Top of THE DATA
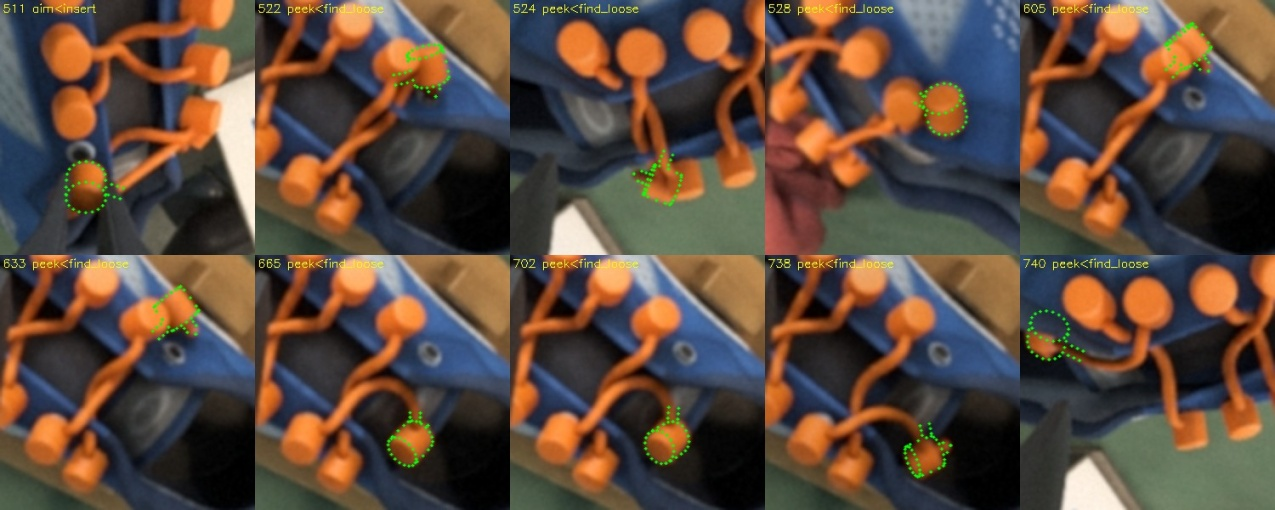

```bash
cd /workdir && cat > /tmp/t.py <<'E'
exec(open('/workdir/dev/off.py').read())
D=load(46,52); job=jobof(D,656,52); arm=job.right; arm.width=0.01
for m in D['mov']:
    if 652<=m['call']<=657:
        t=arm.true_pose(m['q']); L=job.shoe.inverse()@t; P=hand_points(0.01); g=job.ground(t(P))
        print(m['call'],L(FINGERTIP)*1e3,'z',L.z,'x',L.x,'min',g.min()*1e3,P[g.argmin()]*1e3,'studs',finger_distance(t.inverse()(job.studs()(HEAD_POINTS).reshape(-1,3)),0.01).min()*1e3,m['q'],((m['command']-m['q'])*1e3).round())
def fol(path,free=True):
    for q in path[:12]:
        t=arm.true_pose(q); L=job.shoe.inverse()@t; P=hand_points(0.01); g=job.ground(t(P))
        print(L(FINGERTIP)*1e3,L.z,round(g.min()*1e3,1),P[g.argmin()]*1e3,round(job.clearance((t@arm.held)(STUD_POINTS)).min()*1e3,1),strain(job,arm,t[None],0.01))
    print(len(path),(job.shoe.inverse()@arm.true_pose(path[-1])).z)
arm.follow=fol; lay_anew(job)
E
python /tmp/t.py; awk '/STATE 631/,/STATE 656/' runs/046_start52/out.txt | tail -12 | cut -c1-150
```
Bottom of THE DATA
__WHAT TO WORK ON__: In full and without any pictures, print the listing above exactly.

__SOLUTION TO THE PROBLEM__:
```bash
cd /workdir && cat > /tmp/t.py <<'E'
exec(open('/workdir/dev/off.py').read())
D=load(46,52); job=jobof(D,656,52); arm=job.right; arm.width=0.01
for m in D['mov']:
    if 652<=m['call']<=657:
        t=arm.true_pose(m['q']); L=job.shoe.inverse()@t; P=hand_points(0.01); g=job.ground(t(P))
        print(m['call'],L(FINGERTIP)*1e3,'z',L.z,'x',L.x,'min',g.min()*1e3,P[g.argmin()]*1e3,'studs',finger_distance(t.inverse()(job.studs()(HEAD_POINTS).reshape(-1,3)),0.01).min()*1e3,m['q'],((m['command']-m['q'])*1e3).round())
def fol(path,free=True):
    for q in path[:12]:
        t=arm.true_pose(q); L=job.shoe.inverse()@t; P=hand_points(0.01); g=job.ground(t(P))
        print(L(FINGERTIP)*1e3,L.z,round(g.min()*1e3,1),P[g.argmin()]*1e3,round(job.clearance((t@arm.held)(STUD_POINTS)).min()*1e3,1),strain(job,arm,t[None],0.01))
    print(len(path),(job.shoe.inverse()@arm.true_pose(path[-1])).z)
arm.follow=fol; lay_anew(job)
E
python /tmp/t.py; awk '/STATE 631/,/STATE 656/' runs/046_start52/out.txt | tail -12 | cut -c1-150
```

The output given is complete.